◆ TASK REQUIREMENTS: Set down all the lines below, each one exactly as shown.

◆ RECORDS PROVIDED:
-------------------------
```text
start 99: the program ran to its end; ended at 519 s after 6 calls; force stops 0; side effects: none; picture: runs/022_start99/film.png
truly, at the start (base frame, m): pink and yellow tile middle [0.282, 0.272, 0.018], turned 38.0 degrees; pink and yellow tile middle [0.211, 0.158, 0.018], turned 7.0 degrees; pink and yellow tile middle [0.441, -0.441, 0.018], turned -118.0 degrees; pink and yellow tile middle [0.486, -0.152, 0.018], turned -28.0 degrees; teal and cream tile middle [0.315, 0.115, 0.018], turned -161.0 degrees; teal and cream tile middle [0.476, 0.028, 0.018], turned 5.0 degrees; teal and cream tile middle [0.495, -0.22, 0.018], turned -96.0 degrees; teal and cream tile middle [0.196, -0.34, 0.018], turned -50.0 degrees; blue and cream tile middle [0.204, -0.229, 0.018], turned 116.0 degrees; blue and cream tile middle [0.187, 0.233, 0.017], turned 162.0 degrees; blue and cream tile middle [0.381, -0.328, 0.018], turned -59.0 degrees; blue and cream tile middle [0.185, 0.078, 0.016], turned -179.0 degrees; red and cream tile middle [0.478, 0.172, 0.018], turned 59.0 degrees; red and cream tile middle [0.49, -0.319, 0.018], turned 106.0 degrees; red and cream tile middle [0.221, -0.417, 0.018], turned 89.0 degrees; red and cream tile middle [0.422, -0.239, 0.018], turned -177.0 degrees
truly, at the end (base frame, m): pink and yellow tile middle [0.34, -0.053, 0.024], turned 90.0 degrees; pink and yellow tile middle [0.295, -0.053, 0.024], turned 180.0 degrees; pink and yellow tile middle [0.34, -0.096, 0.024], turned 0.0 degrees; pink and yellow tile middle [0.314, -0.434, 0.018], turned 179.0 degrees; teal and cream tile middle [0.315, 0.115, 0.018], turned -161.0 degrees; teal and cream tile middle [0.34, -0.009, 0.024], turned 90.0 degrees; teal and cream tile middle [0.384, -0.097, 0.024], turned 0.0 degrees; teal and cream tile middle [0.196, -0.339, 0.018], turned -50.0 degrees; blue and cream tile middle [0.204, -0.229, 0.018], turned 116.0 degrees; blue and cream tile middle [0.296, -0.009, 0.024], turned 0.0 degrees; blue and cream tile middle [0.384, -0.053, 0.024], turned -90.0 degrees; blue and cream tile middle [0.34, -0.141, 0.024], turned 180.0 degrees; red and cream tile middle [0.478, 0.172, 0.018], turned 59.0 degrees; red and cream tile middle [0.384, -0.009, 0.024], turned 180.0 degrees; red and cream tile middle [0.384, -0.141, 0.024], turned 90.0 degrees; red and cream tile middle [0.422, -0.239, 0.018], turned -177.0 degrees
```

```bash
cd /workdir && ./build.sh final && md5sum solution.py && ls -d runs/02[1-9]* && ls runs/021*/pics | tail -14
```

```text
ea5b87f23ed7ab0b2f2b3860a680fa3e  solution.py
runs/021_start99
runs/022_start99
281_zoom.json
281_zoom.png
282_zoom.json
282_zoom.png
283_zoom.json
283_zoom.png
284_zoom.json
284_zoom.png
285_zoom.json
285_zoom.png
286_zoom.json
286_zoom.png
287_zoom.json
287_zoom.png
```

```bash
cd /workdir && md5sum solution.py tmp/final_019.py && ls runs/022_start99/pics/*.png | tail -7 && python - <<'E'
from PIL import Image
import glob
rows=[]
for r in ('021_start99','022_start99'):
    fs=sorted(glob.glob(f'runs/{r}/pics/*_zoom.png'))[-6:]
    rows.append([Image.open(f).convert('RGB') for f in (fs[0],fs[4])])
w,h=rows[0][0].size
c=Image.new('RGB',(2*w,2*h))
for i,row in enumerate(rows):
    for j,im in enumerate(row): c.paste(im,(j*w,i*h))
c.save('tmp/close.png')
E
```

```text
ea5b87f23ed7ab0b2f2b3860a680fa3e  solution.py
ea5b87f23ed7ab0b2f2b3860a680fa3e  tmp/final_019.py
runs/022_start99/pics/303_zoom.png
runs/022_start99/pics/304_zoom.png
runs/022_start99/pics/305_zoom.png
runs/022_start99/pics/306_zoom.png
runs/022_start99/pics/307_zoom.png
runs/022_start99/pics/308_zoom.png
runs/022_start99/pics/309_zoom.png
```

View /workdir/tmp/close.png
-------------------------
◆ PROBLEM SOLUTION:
```text
start 99: the program ran to its end; ended at 519 s after 6 calls; force stops 0; side effects: none; picture: runs/022_start99/film.png
truly, at the start (base frame, m): pink and yellow tile middle [0.282, 0.272, 0.018], turned 38.0 degrees; pink and yellow tile middle [0.211, 0.158, 0.018], turned 7.0 degrees; pink and yellow tile middle [0.441, -0.441, 0.018], turned -118.0 degrees; pink and yellow tile middle [0.486, -0.152, 0.018], turned -28.0 degrees; teal and cream tile middle [0.315, 0.115, 0.018], turned -161.0 degrees; teal and cream tile middle [0.476, 0.028, 0.018], turned 5.0 degrees; teal and cream tile middle [0.495, -0.22, 0.018], turned -96.0 degrees; teal and cream tile middle [0.196, -0.34, 0.018], turned -50.0 degrees; blue and cream tile middle [0.204, -0.229, 0.018], turned 116.0 degrees; blue and cream tile middle [0.187, 0.233, 0.017], turned 162.0 degrees; blue and cream tile middle [0.381, -0.328, 0.018], turned -59.0 degrees; blue and cream tile middle [0.185, 0.078, 0.016], turned -179.0 degrees; red and cream tile middle [0.478, 0.172, 0.018], turned 59.0 degrees; red and cream tile middle [0.49, -0.319, 0.018], turned 106.0 degrees; red and cream tile middle [0.221, -0.417, 0.018], turned 89.0 degrees; red and cream tile middle [0.422, -0.239, 0.018], turned -177.0 degrees
truly, at the end (base frame, m): pink and yellow tile middle [0.34, -0.053, 0.024], turned 90.0 degrees; pink and yellow tile middle [0.295, -0.053, 0.024], turned 180.0 degrees; pink and yellow tile middle [0.34, -0.096, 0.024], turned 0.0 degrees; pink and yellow tile middle [0.314, -0.434, 0.018], turned 179.0 degrees; teal and cream tile middle [0.315, 0.115, 0.018], turned -161.0 degrees; teal and cream tile middle [0.34, -0.009, 0.024], turned 90.0 degrees; teal and cream tile middle [0.384, -0.097, 0.024], turned 0.0 degrees; teal and cream tile middle [0.196, -0.339, 0.018], turned -50.0 degrees; blue and cream tile middle [0.204, -0.229, 0.018], turned 116.0 degrees; blue and cream tile middle [0.296, -0.009, 0.024], turned 0.0 degrees; blue and cream tile middle [0.384, -0.053, 0.024], turned -90.0 degrees; blue and cream tile middle [0.34, -0.141, 0.024], turned 180.0 degrees; red and cream tile middle [0.478, 0.172, 0.018], turned 59.0 degrees; red and cream tile middle [0.384, -0.009, 0.024], turned 180.0 degrees; red and cream tile middle [0.384, -0.141, 0.024], turned 90.0 degrees; red and cream tile middle [0.422, -0.239, 0.018], turned -177.0 degrees
```

```bash
cd /workdir && ./build.sh final && md5sum solution.py && ls -d runs/02[1-9]* && ls runs/021*/pics | tail -14
```

```text
ea5b87f23ed7ab0b2f2b3860a680fa3e  solution.py
runs/021_start99
runs/022_start99
281_zoom.json
281_zoom.png
282_zoom.json
282_zoom.png
283_zoom.json
283_zoom.png
284_zoom.json
284_zoom.png
285_zoom.json
285_zoom.png
286_zoom.json
286_zoom.png
287_zoom.json
287_zoom.png
```

```bash
cd /workdir && md5sum solution.py tmp/final_019.py && ls runs/022_start99/pics/*.png | tail -7 && python - <<'E'
from PIL import Image
import glob
rows=[]
for r in ('021_start99','022_start99'):
    fs=sorted(glob.glob(f'runs/{r}/pics/*_zoom.png'))[-6:]
    rows.append([Image.open(f).convert('RGB') for f in (fs[0],fs[4])])
w,h=rows[0][0].size
c=Image.new('RGB',(2*w,2*h))
for i,row in enumerate(rows):
    for j,im in enumerate(row): c.paste(im,(j*w,i*h))
c.save('tmp/close.png')
E
```

```text
ea5b87f23ed7ab0b2f2b3860a680fa3e  solution.py
ea5b87f23ed7ab0b2f2b3860a680fa3e  tmp/final_019.py
runs/022_start99/pics/303_zoom.png
runs/022_start99/pics/304_zoom.png
runs/022_start99/pics/305_zoom.png
runs/022_start99/pics/306_zoom.png
runs/022_start99/pics/307_zoom.png
runs/022_start99/pics/308_zoom.png
runs/022_start99/pics/309_zoom.png
```

View /workdir/tmp/close.png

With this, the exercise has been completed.